The Supreme Court reasoned that in terms of insurance, indisputable clarity depends on the obligation on both parties to act in the utmost good faith: said doctrine was originally provided for by articles 1175 and 1375 of the Italian Civil Code, which were then supplemented with article 166 of the Italian Insurance Code (paragraph no. 1 : “contracts must be drafted in a clear and comprehensive manner” and paragraph no. 2 “Clauses laying down forfeitures, avoidance, limitations to cover or costs to be borne by the policyholder or insured party shall be shown in highlighted characters”).

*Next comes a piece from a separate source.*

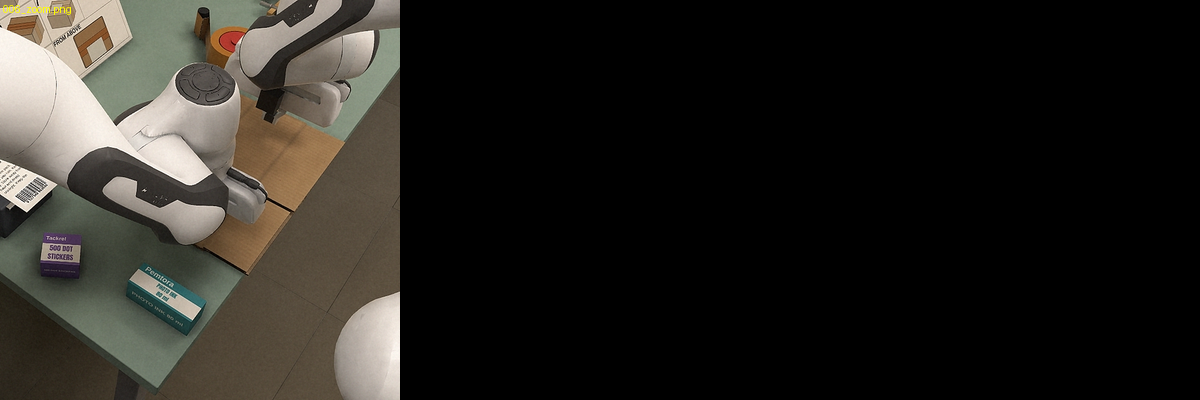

In the case at hand, the Supreme Court focused on the meaning of the word “excessive”. They sought to clarify that “the word “excess” from a formal logical perspective is a relative rather than absolute, concept. Nothing can be “excessive” per se; it may only be so in relation to something else, acting as a benchmark”. Therefore, according to the Supreme Court judges, “the contract did not establish in any way that the pressure was “excessive” if it was in excess of the maximum tolerated pressure by the machinery under normal use or if it could also mean the pressure that could “tear” (to use the policy wording) a defective machine”.
Therefore, the Supreme Court ordered the insurers to cover the claimed damage.
To conclude, the main principle expressed by the Italian Supreme Court was that if insurance companies unilaterally provide policies which use unclear or ambiguous language, then under no circumstances should the insured suffer the consequences of any flawed drafting.
As a consequence, according to this decision, any ambiguous clause, unilaterally drafted by the insurer, is to be interpreted to the benefit of the insured.
Although that principle is comprehensible, in our opinion, it must not go beyond the grammatical meaning and go against the meaning of the contractual wording. If the scope of risk is clearly identified, and is written using clear and comprehensible language, it should always be valid.
In this particular case, the term “excessive pressure” should have been interpreted as it was by the insurers, namely as “excessive pressure” compared to the “ordinary” pressure deemed acceptable by the autoclave manufacturer. This is without prejudice to being able to pursue action against the manufacturer.
In conclusion, in light of this latest case law, a simple suggestion for insurance companies doing business in Italy is that they pay close attention to their policy language. We recommend that insurers check that the language in their policies is clear and precise, not just from a grammatical standpoint, in order to avoid claims that any limits are unenforceable. The assistance of local experts in insurance law might be necessary. Insurers should avoid all wording that is generic and ambiguous, and should focus on providing all the necessary additional information required by law, which is clear and precise and is required by policy holders to understand the contents of the policy.
1Supreme Court, Civil Section no. III, judgement no. 668 dated 18 January 2016.